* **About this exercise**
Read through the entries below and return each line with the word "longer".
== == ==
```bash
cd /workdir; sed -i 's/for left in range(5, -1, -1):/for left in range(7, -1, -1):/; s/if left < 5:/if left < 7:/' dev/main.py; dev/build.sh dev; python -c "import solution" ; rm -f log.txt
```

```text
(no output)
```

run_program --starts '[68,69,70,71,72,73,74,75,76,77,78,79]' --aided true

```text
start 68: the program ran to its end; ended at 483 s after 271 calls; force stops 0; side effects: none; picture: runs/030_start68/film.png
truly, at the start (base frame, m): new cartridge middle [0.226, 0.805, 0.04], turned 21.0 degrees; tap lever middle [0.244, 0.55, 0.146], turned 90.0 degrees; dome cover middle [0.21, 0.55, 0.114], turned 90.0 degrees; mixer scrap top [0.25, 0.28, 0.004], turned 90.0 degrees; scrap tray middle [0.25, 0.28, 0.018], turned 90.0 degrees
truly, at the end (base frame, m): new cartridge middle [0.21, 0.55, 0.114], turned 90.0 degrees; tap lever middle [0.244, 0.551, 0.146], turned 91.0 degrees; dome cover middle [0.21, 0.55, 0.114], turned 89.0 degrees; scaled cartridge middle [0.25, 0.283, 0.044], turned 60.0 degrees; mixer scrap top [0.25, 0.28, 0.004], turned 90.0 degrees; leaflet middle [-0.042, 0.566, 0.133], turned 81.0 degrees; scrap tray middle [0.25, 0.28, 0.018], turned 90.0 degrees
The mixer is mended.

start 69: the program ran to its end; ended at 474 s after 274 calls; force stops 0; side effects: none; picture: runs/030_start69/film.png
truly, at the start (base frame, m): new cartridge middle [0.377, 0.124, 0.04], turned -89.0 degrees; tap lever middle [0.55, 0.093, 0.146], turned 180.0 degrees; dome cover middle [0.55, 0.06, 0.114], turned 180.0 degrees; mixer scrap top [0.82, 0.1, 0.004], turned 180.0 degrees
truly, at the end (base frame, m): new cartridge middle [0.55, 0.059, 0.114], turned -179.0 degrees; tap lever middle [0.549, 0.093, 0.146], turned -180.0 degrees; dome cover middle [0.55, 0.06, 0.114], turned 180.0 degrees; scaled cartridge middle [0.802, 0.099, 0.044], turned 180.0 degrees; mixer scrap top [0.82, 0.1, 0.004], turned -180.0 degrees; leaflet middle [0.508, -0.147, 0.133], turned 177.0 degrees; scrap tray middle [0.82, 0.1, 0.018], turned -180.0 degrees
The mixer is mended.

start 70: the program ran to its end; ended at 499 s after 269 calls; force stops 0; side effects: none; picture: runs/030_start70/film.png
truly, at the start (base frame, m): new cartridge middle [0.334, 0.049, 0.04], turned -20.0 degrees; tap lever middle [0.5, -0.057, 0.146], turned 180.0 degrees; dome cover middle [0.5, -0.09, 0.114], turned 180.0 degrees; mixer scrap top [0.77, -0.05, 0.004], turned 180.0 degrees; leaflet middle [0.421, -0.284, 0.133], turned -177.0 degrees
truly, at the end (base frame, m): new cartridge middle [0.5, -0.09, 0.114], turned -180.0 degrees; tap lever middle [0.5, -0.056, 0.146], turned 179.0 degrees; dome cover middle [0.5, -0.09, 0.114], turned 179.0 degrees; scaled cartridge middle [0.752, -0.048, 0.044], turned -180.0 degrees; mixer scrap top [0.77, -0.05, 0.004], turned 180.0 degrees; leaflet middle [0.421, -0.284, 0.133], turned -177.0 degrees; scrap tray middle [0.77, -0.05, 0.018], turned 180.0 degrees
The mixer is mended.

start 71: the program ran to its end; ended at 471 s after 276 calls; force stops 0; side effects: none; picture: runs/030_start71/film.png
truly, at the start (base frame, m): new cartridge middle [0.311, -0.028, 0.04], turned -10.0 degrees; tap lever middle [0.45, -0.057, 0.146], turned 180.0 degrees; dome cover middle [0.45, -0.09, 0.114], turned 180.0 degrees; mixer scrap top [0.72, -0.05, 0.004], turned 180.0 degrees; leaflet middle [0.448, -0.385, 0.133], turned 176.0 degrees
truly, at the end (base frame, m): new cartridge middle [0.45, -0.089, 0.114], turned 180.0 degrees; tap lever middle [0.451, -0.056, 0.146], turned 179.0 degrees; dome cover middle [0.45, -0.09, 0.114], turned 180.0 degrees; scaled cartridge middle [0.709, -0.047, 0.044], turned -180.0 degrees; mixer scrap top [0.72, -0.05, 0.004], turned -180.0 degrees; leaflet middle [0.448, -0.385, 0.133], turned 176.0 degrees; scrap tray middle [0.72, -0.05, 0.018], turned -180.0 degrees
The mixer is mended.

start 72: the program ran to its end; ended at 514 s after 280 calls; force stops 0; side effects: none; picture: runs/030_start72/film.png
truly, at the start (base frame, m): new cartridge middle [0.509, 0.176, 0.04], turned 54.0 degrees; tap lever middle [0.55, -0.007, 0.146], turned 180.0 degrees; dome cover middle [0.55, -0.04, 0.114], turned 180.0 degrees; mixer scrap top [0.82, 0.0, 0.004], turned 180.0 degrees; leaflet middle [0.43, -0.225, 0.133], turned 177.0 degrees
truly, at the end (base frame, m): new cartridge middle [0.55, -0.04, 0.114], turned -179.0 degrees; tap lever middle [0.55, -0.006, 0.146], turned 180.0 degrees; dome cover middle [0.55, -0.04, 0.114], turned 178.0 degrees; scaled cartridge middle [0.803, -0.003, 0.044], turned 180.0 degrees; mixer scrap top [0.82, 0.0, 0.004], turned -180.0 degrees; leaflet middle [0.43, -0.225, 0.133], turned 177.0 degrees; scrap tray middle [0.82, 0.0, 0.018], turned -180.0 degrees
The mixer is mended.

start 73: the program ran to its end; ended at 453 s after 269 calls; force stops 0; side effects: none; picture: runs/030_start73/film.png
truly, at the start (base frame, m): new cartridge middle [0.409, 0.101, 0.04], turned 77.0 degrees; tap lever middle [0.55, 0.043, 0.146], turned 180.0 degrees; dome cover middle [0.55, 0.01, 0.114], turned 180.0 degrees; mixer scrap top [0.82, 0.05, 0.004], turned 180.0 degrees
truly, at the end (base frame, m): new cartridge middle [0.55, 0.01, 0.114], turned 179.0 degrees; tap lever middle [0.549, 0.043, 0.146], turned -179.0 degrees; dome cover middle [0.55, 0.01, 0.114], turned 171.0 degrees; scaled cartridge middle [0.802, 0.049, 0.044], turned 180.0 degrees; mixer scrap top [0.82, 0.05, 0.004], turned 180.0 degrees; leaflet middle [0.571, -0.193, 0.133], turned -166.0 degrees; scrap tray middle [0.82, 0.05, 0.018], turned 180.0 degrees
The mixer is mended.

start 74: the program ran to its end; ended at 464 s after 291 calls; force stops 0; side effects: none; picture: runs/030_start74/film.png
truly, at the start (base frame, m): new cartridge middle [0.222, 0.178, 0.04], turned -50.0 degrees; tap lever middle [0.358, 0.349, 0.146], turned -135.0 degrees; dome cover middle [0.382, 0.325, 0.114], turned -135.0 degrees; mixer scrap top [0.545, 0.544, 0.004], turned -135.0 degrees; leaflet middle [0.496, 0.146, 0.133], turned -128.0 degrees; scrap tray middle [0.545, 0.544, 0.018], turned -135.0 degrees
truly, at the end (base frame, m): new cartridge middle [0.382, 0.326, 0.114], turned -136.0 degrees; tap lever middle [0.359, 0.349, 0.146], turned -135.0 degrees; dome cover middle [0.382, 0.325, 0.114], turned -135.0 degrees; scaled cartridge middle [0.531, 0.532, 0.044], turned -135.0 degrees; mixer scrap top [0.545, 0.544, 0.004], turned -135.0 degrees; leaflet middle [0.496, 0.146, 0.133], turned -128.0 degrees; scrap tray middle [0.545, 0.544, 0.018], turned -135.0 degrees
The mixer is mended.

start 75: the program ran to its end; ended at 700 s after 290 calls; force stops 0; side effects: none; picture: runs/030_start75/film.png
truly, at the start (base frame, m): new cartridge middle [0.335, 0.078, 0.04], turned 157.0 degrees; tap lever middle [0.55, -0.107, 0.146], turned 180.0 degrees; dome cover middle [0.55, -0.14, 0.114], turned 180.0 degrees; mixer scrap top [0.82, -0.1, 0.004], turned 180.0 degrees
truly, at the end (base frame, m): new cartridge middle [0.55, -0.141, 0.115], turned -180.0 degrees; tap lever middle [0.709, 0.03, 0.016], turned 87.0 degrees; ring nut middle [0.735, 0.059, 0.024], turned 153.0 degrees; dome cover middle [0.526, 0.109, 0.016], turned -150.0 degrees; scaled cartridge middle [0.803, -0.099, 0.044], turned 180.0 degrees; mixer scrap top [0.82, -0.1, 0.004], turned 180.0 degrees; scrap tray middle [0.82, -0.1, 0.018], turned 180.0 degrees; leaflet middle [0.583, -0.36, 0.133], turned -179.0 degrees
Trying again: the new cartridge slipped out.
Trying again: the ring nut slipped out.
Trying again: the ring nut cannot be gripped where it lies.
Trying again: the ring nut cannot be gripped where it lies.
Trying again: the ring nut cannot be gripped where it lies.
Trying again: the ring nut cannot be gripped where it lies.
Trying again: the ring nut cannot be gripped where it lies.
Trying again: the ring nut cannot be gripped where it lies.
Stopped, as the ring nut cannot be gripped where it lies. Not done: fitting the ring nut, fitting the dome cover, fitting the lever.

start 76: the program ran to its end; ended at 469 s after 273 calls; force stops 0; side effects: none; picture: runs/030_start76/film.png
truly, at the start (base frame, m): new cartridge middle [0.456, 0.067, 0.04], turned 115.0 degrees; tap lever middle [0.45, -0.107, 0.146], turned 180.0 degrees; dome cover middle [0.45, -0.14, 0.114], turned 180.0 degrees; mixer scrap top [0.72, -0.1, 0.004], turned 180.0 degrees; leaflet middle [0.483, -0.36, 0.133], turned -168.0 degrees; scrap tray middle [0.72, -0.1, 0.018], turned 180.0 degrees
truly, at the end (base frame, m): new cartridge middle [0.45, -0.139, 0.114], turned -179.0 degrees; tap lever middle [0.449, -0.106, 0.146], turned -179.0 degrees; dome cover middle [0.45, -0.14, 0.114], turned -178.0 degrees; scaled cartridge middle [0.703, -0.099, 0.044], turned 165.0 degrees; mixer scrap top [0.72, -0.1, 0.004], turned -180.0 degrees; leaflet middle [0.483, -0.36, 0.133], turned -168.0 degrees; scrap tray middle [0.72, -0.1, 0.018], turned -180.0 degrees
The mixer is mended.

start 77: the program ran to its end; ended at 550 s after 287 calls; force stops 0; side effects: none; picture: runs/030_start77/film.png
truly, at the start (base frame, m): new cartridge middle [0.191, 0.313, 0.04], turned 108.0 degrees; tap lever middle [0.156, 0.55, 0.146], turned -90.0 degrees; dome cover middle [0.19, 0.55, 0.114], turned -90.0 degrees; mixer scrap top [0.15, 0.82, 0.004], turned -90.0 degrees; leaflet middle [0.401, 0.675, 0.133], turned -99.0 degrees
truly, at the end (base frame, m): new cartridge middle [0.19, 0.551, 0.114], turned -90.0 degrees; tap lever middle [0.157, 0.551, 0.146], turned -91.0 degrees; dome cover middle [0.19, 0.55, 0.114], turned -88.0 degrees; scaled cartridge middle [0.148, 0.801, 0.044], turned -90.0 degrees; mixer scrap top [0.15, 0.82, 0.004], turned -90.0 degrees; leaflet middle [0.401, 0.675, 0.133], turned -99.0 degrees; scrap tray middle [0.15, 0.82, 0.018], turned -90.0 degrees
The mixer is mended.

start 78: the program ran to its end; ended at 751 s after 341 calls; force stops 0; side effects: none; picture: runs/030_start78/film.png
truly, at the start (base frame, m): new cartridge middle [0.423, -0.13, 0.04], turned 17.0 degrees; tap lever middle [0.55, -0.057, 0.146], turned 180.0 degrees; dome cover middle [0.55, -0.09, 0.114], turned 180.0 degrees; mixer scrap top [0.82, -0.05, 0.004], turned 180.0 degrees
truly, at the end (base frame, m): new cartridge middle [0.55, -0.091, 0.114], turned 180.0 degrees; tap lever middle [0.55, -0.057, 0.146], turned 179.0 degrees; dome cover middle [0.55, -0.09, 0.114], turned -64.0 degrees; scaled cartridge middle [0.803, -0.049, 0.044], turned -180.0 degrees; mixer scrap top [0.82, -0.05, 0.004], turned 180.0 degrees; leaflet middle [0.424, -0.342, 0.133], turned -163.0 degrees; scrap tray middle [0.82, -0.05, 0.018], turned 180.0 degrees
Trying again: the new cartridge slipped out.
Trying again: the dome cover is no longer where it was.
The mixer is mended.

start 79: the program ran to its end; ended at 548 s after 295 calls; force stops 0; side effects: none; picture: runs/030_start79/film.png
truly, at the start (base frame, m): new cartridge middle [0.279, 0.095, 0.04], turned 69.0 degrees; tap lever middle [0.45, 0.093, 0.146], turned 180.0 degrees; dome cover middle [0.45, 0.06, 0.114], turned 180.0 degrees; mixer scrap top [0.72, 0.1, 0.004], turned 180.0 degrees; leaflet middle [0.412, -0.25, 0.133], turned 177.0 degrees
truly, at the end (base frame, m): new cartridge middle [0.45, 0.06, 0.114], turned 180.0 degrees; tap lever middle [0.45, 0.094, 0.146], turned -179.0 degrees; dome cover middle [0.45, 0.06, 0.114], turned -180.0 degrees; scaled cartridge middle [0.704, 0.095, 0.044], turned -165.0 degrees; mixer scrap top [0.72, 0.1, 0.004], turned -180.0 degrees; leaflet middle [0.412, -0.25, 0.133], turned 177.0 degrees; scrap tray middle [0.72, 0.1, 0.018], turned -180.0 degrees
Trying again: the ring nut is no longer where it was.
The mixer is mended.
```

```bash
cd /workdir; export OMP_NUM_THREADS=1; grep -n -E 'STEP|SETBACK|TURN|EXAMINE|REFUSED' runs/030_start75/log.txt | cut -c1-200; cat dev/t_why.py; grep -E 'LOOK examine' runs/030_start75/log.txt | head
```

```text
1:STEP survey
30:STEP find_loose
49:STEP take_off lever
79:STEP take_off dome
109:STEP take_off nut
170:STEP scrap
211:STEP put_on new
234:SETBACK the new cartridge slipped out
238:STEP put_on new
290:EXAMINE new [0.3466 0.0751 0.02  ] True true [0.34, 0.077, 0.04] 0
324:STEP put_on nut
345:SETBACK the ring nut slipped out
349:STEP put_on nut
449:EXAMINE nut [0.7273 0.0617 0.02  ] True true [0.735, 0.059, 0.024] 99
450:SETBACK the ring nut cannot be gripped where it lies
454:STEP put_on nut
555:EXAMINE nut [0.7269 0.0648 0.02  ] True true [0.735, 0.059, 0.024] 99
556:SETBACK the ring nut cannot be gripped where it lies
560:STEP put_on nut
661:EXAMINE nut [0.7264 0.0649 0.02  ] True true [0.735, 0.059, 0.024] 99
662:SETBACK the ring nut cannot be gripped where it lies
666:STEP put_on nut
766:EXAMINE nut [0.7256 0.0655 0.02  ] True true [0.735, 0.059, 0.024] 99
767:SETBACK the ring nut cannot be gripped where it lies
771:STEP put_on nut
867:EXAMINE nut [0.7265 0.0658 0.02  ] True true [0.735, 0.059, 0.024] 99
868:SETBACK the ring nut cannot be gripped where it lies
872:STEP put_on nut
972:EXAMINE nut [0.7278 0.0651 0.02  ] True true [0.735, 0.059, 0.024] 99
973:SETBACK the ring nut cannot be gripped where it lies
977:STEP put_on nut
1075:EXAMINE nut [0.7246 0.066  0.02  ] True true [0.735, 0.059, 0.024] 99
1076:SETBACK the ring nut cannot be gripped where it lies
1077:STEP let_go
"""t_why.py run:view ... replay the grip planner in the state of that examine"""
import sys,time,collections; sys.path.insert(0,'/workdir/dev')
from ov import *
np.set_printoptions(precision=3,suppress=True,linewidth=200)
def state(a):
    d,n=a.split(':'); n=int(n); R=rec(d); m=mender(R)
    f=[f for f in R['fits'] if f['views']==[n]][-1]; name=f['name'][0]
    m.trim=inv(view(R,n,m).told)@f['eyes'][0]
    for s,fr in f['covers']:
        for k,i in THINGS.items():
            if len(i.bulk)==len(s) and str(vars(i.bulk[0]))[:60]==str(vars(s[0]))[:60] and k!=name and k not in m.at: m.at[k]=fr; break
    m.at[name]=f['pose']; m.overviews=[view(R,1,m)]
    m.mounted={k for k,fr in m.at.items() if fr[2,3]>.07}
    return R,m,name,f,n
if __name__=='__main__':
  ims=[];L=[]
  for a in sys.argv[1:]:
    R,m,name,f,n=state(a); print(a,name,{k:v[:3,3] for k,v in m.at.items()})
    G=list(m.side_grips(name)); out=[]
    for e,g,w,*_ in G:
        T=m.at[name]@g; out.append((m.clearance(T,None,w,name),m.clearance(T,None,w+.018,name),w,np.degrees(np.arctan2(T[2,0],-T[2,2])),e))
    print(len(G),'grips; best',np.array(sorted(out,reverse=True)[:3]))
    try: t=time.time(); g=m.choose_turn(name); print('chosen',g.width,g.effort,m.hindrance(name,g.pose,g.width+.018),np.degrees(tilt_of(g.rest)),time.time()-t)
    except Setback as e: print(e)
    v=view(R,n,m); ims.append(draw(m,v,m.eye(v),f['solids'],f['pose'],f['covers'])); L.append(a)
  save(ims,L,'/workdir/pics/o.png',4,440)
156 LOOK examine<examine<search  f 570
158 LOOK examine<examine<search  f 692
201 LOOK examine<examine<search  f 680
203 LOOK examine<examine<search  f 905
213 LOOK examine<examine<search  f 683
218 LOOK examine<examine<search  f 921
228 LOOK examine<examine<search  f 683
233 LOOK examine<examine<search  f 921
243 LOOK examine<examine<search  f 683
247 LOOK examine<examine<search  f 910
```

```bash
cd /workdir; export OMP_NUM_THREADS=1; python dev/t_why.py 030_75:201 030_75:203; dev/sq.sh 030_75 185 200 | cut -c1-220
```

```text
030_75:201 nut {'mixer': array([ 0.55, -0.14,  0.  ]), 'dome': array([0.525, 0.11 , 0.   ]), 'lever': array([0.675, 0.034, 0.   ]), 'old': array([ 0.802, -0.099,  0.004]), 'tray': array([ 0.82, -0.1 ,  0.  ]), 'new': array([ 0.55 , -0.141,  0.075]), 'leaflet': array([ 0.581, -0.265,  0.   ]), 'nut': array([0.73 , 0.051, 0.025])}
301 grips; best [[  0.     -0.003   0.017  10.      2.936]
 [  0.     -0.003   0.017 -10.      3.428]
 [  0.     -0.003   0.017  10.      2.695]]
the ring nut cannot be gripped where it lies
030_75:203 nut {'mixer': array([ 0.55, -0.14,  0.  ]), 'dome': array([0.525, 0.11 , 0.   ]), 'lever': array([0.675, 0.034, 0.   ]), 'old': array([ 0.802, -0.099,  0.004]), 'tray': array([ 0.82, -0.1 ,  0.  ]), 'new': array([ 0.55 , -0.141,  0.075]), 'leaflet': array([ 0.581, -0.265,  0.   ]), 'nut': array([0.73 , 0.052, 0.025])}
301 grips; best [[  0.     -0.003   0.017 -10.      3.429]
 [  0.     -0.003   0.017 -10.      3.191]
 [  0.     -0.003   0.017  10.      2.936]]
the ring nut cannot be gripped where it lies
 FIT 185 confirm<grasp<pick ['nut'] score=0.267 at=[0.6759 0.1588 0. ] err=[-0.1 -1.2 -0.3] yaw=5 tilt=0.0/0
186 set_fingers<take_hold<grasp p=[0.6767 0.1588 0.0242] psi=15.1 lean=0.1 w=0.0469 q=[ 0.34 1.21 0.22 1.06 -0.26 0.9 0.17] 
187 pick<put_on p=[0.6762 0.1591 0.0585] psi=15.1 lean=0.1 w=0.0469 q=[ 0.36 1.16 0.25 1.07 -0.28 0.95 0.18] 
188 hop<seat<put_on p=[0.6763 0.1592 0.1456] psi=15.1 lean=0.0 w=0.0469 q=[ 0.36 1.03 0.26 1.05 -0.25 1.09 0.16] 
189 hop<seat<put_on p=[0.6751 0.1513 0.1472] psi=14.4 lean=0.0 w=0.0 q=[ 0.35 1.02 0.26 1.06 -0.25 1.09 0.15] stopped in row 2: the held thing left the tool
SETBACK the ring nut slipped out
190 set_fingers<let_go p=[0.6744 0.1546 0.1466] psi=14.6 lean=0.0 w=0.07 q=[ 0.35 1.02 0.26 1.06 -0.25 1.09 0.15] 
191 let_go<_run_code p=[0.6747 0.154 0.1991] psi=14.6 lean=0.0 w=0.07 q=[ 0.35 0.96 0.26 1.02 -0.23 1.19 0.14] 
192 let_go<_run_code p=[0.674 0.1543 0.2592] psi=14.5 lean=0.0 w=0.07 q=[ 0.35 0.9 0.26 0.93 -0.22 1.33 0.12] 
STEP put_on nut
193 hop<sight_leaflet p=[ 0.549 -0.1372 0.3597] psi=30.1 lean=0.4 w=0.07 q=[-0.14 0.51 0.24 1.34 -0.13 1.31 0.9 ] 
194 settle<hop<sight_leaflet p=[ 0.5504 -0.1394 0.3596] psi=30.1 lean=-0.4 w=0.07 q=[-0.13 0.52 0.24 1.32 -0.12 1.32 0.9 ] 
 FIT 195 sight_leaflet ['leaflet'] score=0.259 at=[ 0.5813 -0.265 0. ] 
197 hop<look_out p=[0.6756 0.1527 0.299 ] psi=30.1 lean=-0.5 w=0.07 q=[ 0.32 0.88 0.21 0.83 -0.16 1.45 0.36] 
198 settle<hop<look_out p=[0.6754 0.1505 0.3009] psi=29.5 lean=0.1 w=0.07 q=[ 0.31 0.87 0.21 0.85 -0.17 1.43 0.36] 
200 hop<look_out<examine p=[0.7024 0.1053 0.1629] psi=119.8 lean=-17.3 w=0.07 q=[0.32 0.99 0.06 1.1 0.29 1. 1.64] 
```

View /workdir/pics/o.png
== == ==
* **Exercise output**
Trying again: the dome cover is no longer where it was.
Trying again: the ring nut is no longer where it was.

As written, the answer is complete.